Asie : Indonésie, Chine et Japon, une semaine de rendez‑vous macro
La Banque d’Indonésie devrait relever ses taux mercredi, confrontée à une monnaie sous pression après le premier déficit commercial en six ans. Des agences et indices commencent à remettre en question le statut de marché de l’Indonésie, ce qui ajoute une dimension de risque pour les investisseurs internationaux.
La Banque populaire de Chine annoncera son taux lundi, alors que la publication du PIB mercredi devrait confirmer le trimestre le plus faible depuis le début de la pandémie de COVID‑19. Le Japon publiera cette semaine la balance commerciale, l’IPC et des indices PMI préliminaires, offrant un lot de signaux pour les décideurs.
Pressions monétaires et conséquences régionales
Un relèvement indonésien viserait à stabiliser la monnaie et à rassurer les investisseurs face aux tensions commerciales et aux doutes sur la stratégie économique nationale. En Chine, la priorité demeure relancer la croissance après un trimestre faible, sans nécessairement changer de cap immédiat.
Ces décisions auront des effets croisés sur les flux de capitaux en Asie et sur la perception du risque pays, ce qui pèsera sur les marchés régionaux dans les semaines à venir.

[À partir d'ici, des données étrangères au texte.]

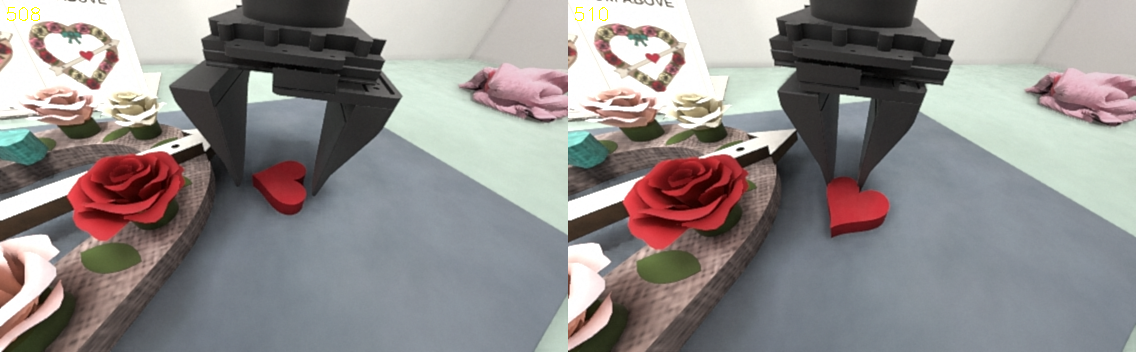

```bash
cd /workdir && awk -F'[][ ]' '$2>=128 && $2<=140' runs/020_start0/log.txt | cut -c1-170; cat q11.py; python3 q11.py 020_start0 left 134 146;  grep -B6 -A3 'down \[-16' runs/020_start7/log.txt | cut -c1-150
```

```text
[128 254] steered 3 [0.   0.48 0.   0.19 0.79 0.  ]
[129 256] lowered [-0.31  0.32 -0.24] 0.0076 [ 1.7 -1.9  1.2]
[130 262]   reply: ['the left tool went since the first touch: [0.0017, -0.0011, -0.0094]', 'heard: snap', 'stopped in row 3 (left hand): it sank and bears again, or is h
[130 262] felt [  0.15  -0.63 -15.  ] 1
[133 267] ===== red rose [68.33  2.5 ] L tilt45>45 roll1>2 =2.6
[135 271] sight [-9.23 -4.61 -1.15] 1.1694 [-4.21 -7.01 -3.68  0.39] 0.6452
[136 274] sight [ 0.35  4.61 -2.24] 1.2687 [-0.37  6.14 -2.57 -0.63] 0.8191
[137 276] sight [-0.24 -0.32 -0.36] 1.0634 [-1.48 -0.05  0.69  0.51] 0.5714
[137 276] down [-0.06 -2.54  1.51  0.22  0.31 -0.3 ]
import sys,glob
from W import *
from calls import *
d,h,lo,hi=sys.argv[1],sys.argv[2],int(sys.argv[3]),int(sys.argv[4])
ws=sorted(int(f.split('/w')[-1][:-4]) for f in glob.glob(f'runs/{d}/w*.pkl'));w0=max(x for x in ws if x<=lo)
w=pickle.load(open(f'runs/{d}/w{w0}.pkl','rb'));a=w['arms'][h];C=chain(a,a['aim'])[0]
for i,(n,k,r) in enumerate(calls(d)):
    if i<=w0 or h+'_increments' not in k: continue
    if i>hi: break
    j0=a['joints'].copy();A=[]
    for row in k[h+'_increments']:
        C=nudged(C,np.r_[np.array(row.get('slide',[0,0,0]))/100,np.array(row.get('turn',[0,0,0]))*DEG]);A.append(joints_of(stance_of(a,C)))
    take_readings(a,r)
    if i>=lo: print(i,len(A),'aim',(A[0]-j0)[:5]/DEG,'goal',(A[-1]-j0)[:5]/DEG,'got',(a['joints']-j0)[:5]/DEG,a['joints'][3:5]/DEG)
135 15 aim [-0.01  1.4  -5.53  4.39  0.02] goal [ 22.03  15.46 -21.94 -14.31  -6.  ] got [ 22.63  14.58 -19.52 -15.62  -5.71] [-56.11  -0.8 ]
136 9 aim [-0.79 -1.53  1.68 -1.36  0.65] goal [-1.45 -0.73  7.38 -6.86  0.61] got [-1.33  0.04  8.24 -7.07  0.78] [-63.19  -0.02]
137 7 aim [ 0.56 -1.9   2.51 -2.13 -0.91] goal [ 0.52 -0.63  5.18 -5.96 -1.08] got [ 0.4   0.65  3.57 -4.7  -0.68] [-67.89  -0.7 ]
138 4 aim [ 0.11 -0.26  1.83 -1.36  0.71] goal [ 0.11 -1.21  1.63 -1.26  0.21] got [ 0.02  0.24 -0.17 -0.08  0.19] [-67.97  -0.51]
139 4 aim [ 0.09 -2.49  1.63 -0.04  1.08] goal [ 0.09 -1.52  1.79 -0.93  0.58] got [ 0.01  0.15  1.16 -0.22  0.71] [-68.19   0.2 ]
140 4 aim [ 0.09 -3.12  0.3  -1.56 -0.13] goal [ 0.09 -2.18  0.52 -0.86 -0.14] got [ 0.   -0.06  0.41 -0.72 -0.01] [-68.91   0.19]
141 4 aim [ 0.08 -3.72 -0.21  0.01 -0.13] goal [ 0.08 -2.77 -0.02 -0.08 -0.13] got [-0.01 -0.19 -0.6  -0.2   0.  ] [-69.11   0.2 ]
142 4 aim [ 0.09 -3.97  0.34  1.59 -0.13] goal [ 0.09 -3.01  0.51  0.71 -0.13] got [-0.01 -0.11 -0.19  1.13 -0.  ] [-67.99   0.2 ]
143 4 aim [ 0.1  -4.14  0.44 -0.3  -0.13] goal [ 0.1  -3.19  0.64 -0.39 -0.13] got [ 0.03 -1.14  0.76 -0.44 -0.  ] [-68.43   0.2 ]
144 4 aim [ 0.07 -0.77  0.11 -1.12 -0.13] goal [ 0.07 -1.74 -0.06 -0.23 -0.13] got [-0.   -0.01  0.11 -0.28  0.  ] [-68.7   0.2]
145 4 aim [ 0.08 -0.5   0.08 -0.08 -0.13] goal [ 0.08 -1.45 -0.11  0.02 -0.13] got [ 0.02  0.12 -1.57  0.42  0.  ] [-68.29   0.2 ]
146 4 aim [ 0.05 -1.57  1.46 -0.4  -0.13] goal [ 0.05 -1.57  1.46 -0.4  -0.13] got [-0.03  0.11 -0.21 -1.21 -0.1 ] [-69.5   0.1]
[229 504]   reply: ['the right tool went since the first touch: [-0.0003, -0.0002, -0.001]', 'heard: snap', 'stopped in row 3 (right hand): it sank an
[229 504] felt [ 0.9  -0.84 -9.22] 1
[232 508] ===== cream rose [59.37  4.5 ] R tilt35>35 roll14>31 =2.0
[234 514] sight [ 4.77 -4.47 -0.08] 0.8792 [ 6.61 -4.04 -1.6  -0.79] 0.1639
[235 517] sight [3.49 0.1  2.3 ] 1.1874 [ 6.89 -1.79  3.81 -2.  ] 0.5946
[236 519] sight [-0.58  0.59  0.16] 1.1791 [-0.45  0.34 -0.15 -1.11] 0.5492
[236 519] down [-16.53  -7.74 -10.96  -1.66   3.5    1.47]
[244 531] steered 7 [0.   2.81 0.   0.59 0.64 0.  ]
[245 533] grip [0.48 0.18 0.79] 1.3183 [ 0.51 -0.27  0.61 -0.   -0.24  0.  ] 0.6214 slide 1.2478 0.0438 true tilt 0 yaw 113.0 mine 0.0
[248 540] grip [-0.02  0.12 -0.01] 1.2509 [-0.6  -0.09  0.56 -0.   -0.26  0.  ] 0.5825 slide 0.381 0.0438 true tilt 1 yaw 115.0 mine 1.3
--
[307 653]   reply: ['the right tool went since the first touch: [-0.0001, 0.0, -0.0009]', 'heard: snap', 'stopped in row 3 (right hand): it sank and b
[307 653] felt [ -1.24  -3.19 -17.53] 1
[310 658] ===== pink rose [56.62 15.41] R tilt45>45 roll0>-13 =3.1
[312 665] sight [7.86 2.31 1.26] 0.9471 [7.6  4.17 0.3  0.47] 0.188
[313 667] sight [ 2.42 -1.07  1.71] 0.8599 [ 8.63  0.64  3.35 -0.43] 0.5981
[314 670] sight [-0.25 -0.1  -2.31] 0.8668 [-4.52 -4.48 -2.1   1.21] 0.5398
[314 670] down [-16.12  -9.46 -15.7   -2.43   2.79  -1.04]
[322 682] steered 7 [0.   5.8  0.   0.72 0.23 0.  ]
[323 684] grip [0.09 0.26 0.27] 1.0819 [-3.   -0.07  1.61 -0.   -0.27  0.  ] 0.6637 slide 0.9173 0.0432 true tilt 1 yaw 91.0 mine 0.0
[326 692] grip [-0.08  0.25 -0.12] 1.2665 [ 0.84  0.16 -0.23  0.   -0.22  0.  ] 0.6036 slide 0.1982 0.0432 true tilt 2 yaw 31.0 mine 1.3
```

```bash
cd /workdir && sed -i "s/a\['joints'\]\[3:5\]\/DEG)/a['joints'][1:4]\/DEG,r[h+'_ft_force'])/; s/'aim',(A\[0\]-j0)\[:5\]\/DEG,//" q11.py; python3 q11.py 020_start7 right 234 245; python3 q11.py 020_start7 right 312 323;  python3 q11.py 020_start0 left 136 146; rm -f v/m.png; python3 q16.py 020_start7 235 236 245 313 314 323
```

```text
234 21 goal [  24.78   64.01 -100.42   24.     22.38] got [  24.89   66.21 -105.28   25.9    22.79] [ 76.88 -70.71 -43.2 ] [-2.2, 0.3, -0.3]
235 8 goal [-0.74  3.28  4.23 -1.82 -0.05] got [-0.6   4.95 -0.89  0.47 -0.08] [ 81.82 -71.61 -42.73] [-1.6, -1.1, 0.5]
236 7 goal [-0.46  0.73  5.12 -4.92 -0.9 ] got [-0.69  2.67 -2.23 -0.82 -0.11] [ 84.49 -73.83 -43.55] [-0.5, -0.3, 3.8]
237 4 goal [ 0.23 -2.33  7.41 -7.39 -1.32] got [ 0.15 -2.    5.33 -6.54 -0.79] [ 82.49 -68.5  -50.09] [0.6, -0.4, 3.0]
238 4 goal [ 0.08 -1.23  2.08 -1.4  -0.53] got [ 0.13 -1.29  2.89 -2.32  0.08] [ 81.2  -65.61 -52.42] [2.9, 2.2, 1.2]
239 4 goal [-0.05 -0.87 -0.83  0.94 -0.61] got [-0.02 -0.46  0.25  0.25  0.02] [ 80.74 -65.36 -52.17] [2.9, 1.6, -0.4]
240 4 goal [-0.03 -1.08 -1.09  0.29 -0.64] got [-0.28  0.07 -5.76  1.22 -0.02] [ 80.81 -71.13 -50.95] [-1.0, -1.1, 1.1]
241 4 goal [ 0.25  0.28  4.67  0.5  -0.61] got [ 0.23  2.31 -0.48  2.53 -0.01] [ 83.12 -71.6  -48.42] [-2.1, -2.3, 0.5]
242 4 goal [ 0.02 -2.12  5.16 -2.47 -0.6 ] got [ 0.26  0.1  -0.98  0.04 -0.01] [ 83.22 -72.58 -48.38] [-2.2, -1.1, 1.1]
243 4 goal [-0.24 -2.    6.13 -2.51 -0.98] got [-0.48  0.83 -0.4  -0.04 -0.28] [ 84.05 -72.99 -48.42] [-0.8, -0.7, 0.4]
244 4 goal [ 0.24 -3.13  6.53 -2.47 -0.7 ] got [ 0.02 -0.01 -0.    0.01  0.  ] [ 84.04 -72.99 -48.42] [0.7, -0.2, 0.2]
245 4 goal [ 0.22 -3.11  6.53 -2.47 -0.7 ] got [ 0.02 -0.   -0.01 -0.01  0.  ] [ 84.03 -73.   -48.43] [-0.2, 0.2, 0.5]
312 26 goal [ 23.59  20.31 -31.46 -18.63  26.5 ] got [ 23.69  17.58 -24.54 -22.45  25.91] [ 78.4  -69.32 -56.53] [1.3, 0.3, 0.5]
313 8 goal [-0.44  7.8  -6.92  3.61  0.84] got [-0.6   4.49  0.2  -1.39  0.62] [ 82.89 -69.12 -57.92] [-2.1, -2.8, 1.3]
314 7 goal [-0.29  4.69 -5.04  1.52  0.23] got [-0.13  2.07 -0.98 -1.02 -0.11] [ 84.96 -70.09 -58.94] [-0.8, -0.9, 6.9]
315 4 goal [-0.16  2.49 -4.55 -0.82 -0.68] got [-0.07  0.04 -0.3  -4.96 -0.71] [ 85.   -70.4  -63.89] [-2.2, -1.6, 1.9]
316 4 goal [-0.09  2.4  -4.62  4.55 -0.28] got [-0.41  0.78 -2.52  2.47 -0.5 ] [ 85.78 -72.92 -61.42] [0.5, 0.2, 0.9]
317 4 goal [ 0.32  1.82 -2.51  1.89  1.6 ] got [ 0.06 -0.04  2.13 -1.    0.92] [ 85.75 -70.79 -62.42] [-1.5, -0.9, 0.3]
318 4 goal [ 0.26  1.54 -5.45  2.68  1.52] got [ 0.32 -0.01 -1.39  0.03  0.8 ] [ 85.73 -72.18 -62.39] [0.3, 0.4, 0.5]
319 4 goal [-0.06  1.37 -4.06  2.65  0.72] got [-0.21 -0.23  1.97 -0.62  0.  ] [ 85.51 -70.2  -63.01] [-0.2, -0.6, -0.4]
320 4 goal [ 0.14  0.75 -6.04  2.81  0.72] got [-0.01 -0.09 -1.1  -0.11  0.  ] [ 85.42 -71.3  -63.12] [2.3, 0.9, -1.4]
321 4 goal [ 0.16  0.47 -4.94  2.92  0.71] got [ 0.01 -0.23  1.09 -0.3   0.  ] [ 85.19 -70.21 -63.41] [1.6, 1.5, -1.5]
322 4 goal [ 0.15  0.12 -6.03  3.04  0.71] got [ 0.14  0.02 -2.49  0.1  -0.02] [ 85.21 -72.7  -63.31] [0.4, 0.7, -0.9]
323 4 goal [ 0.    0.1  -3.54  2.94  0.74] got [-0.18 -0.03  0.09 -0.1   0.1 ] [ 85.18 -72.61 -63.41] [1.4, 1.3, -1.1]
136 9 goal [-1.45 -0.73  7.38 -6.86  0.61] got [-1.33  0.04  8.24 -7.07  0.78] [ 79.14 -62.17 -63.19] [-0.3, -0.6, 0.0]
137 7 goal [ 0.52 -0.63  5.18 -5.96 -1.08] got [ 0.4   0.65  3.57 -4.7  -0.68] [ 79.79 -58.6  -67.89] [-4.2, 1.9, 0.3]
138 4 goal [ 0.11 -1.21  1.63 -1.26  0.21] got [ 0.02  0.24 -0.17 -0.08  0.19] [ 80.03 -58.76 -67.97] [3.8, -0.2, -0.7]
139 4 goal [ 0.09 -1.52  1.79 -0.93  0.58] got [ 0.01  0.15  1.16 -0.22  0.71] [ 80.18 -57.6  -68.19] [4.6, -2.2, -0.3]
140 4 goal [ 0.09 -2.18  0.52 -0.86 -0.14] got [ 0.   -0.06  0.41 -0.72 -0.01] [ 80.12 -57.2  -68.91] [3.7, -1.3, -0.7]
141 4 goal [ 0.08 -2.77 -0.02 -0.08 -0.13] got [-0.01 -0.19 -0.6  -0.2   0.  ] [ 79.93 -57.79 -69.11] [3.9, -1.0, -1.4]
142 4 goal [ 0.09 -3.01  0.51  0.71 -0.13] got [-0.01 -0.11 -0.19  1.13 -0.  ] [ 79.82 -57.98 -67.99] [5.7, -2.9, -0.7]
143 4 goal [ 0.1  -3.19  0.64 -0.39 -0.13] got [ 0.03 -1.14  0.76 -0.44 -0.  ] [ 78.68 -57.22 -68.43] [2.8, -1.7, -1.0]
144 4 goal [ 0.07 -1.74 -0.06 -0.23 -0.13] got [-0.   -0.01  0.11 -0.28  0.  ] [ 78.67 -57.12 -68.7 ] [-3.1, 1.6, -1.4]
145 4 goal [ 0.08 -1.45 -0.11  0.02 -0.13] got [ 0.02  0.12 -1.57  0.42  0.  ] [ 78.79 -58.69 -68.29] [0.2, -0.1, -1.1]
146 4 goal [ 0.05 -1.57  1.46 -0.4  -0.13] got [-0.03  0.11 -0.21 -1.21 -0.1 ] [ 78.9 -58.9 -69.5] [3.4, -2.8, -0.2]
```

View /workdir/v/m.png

Sport et économie : la finale, Messi et les retombées pour les marques
La finale de dimanche opposera l’Argentine, tenante du titre, à l’Espagne, championne d’Europe. Le tournoi a été une aubaine commerciale, avec des dépenses soutenues pour les voyages, l’hébergement et le merchandising, bénéficiant aux agences de voyage, aux équipementiers et aux brasseurs.
Parmi les bénéficiaires, Adidas a soutenu 14 équipes et se retrouve sponsor des deux finalistes. À l’inverse, Nike n’a pas placé d’équipes en finale parmi ses 12 partenaires. Les brasseurs ont connu une saison mitigée, mais des marchés comme le Royaume‑Uni, la France, la Suisse et la Norvège ont limité les dégâts, offrant un petit gain pour des acteurs comme Carlsberg.